Quando Dawodow, cinquantesimo imperatore della Quarta Dinastia di Mahigul, giunse al trono, molte statue di suo nonno Andow e di suo padre Dowwode s’innalzavano nella capitale e nelle altre città del paese.
Dawodow ordinò che fossero tutte corrette a propria immagine, in modo che tutti divenissero suoi ritratti; inoltre fece scolpire innumerevoli nuove raffigurazioni di se stesso. Migliaia di operai vennero impiegati in immense cave di pietra e nelle botteghe, per eseguire ritratti idealizzati dell’imperatore Dawodow.
Tra le vecchie immagini con faccia modificata e quelle nuove, erano così tante che non rimanevano sufficienti piedestalli e plinti su cui posarle né nicchie dove infilarle, cosicché vennero piazzate sui marciapiedi, agli incroci delle strade, sui gradini dei templi e degli edifici pubblici e nelle piazze e nei rondò. E poiché l’imperatore continuava a pagare gli scultori perché scolpissero le statue e le cave continuavano a sfornarne, presto ce ne furono troppe per collocarle singolarmente; presero a formarsi gruppi e capannelli di Dawodow immobili, in mezzo alla gente che se ne andava per i suoi affari in ogni paese e città del regno. Anche i paesini più piccoli avevano i loro dieci o dodici Dawodow, immobili nella strada maestra o nei viottoli laterali, tra i porci e le galline.

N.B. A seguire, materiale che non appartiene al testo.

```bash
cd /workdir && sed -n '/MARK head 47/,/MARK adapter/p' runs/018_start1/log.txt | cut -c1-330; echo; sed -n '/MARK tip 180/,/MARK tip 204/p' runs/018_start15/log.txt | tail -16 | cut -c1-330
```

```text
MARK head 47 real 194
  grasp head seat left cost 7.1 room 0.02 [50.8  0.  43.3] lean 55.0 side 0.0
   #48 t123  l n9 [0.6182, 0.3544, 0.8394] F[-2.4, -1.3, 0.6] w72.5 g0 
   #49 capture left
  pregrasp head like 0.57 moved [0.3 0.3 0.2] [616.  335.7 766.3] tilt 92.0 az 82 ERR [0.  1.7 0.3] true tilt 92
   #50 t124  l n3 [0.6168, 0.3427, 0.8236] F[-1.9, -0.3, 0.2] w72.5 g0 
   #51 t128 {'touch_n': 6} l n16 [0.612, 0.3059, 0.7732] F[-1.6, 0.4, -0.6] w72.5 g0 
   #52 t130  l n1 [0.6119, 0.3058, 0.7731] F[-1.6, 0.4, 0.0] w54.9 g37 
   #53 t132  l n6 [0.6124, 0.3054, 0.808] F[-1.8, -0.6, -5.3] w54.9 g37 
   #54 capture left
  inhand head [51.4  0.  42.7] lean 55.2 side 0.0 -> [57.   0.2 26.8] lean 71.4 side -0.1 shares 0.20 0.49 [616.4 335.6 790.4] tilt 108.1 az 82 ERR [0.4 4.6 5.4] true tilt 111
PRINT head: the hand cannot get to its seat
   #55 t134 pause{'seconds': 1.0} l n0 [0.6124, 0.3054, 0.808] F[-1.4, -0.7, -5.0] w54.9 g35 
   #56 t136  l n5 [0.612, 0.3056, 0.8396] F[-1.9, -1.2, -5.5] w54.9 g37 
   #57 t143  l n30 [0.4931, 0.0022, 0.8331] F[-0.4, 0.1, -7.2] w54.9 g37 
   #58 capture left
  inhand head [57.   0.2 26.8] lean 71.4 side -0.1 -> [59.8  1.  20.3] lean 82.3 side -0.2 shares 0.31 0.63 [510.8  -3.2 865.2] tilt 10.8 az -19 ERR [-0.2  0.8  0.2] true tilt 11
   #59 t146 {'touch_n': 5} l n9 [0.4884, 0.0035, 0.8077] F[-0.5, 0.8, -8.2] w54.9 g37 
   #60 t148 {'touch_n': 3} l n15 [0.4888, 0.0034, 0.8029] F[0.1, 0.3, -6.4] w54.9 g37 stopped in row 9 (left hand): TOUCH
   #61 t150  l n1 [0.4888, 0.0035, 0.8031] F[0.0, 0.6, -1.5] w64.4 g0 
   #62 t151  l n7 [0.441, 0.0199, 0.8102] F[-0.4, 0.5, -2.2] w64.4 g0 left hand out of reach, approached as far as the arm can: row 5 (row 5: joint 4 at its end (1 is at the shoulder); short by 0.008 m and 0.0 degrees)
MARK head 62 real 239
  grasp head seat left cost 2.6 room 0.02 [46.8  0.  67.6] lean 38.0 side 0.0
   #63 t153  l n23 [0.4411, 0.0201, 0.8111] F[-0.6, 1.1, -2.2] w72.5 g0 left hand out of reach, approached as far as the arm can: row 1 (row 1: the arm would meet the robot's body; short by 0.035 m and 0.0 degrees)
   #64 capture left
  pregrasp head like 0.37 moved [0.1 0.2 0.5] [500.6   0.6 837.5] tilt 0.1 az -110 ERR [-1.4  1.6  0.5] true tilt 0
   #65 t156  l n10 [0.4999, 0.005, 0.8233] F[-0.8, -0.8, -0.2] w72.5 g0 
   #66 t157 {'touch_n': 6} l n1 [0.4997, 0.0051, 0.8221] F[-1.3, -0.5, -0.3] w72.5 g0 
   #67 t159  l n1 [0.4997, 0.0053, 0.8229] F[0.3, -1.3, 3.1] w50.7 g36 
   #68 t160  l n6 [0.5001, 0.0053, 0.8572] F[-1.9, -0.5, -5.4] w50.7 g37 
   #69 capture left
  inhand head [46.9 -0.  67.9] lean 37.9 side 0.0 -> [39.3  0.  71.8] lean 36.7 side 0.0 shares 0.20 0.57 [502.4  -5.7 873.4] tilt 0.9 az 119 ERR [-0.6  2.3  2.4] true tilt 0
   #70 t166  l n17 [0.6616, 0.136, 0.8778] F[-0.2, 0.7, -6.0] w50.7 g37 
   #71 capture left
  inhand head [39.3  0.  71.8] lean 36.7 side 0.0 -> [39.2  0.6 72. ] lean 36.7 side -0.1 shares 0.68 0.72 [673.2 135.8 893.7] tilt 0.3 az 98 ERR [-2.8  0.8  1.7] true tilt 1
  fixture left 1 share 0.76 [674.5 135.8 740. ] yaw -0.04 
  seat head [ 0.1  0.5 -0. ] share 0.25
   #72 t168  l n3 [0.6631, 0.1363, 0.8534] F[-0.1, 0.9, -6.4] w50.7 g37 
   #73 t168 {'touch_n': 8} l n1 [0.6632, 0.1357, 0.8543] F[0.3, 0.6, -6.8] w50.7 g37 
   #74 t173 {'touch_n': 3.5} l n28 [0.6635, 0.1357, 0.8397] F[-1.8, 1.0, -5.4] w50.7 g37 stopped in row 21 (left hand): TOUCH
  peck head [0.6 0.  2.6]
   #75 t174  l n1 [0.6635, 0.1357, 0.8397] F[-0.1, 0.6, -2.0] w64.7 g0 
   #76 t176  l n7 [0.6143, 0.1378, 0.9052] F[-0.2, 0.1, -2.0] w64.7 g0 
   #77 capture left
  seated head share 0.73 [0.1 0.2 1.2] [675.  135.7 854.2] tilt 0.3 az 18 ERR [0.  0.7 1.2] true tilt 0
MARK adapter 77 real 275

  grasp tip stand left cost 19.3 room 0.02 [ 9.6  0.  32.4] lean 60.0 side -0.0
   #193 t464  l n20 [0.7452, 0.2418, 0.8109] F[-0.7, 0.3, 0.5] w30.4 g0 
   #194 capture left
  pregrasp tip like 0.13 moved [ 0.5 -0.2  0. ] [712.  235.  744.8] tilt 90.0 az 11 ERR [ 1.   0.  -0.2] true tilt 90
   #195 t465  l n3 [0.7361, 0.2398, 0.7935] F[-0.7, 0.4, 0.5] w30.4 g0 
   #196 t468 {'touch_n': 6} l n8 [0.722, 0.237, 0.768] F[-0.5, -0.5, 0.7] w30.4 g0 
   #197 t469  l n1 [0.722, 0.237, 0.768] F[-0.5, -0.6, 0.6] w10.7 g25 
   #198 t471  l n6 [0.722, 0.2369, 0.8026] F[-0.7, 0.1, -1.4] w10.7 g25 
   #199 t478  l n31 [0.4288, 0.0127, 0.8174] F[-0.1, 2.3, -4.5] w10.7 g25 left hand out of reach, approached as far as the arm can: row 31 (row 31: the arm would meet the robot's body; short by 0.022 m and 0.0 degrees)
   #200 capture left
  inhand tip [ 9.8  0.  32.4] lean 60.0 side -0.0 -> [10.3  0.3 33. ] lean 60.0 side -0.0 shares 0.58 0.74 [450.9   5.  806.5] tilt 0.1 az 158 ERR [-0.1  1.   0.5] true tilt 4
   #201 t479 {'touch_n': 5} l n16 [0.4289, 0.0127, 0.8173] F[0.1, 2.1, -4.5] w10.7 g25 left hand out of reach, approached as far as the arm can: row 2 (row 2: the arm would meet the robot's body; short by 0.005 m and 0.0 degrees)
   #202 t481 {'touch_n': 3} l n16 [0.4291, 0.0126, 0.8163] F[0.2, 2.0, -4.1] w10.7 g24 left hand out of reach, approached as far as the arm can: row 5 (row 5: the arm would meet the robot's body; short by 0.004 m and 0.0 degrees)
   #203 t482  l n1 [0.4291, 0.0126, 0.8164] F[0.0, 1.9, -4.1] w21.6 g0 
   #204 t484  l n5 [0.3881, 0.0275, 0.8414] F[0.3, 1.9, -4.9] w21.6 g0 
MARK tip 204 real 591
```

Spesso, di notte l’imperatore indossava vesti nere, comuni e non appariscenti, e lasciava il palazzo da una porta segreta. Alcuni ufficiali della guardia di palazzo lo seguivano a una certa distanza per proteggerlo durante quelle escursioni notturne nella capitale, che all’epoca si chiamava Dawodowa. Sia loro, sia altri funzionari di palazzo, furono testimoni parecchie volte del suo comportamento.
L’imperatore scendeva nelle strade e nelle piazze della capitale, per fermarsi davanti a una delle proprie statue, o a un gruppo di esse. Si rivolgeva a bassa voce alle proprie immagini, in tono sprezzante, e le insultava in un sussurro, si chiamava codardo, scemo, cornuto, impotente, idiota. Quando passava davanti a una statua, le sputava addosso. E se nella piazza non c’era nessuno, si fermava a orinare contro la scultura, oppure orinava in terra, raccoglieva il fango e lo strofinava sulla faccia della propria immagine e sull’iscrizione che esaltava le glorie del regno.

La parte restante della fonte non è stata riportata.